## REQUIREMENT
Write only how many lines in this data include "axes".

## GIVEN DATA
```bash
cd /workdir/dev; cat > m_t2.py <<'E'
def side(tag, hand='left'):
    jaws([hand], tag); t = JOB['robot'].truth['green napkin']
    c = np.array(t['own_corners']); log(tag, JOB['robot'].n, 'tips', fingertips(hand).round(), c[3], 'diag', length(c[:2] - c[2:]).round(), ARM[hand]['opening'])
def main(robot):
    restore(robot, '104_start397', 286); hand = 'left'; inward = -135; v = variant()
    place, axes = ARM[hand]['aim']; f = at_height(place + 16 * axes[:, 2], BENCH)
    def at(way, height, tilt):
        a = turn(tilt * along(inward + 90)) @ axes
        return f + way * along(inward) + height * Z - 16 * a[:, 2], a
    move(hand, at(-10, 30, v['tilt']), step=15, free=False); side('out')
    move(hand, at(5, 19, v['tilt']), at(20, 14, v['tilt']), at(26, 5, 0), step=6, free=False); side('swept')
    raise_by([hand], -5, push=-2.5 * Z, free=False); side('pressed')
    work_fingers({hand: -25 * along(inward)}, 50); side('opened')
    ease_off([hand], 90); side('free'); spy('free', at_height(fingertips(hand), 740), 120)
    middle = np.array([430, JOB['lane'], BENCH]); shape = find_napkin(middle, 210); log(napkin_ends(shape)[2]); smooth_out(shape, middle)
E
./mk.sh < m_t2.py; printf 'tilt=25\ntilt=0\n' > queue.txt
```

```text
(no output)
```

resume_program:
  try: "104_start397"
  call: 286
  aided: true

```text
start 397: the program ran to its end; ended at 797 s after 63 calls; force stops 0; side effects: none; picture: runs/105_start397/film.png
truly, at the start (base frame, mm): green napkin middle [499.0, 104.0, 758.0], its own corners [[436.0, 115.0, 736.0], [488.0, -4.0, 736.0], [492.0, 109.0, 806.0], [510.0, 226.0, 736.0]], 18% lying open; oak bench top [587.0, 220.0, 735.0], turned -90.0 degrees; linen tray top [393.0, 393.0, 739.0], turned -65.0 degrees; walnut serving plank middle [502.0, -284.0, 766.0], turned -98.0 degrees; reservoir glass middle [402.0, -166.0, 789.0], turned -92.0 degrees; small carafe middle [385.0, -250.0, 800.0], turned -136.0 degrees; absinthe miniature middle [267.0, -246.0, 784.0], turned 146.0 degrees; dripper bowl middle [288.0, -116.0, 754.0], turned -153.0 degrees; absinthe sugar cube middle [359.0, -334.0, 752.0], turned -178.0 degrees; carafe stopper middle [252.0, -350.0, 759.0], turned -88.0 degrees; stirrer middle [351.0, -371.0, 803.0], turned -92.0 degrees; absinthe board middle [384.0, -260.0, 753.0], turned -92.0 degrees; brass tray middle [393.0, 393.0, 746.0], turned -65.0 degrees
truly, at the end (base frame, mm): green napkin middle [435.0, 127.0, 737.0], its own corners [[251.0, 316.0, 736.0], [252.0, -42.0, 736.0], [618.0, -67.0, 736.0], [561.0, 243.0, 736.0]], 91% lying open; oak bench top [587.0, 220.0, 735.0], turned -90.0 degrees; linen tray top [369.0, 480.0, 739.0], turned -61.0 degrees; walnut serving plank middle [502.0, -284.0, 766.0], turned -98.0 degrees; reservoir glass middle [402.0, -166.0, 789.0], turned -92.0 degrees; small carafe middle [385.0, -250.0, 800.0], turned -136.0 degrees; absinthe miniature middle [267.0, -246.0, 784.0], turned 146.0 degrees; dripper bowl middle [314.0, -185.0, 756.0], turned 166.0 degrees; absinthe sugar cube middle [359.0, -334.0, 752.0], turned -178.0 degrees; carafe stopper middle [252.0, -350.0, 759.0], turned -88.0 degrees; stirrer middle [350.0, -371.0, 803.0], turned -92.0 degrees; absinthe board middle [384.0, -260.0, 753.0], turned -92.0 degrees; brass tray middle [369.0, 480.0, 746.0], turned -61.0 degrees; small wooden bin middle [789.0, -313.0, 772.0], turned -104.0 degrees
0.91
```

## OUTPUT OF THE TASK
2